The following should be kept in mind while interpreting our results. First, the EQ-5D surveys were conducted in different years. This also holds for the value sets that were used, whereas preferences may change over time. It is unclear whether this is the case and to what extent this may have affected the results. We did see that value sets from similar years still showed substantial differences such as those from the Netherlands and the US or those from Germany and Japan. Future research could clarify to what extent health-related preferences change over time. Secondly, certain population groups were not included in the EQ-5D samples, such as inhabitants younger than 20 years and, in most surveys, people older than 85. Therefore we did not calculate QALE at birth and were unable to differentiate HRQoL within the 85-plus group. In addition, the surveys did not include the institutionalized population. However, due to a lack of comparable data, it is unclear to what extent this influenced the cross-country variation. Further, it was unclear whether all potential determinants of HRQoL were represented sufficiently. Thirdly, we did not take uncertainty in mortality into account because this information was not included in WHO life tables. However, there will be little uncertainty in life tables given the large population size.

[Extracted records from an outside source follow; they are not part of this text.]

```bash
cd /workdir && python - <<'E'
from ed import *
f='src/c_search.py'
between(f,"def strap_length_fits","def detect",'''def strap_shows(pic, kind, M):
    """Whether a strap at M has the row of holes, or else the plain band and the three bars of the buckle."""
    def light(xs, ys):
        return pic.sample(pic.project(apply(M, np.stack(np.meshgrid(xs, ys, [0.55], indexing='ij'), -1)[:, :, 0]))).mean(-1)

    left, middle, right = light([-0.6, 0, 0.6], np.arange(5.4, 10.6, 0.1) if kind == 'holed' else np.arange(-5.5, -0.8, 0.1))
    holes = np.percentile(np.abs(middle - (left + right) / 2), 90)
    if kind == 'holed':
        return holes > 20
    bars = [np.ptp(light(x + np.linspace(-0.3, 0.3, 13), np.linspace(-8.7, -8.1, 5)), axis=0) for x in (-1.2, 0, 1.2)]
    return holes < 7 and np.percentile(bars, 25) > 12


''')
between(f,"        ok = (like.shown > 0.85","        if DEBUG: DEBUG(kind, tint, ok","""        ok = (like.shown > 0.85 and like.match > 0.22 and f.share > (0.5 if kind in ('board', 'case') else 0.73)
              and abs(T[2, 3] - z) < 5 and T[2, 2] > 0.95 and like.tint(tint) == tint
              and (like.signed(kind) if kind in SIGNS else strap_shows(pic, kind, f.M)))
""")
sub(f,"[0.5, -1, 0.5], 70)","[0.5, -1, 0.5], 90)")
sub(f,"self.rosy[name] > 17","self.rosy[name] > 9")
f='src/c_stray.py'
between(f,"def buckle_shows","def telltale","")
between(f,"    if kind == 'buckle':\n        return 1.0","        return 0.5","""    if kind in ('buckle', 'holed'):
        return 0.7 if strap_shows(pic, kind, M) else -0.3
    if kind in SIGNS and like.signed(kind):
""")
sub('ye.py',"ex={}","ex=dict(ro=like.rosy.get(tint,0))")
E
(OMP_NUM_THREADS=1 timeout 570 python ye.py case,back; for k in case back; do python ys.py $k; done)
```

Consequently, the uncertainty in health expectancy particularly arises in the morbidity part of these measures . Finally, as discussed before, different researchers may have used slightly different protocols and analyses which may have affected the differences in value sets .
In conclusion, we recommend that future international comparisons on SMPH profoundly discuss their value-set choice, including the theoretical and practical issues, and perform sensitivity analyses where possible and necessary. In addition, more qualitative research on the determinants of differences in valuation within and across populations is needed. This will improve the interpretation and the usefulness of HRQoL-based, and other, summary measures of population health.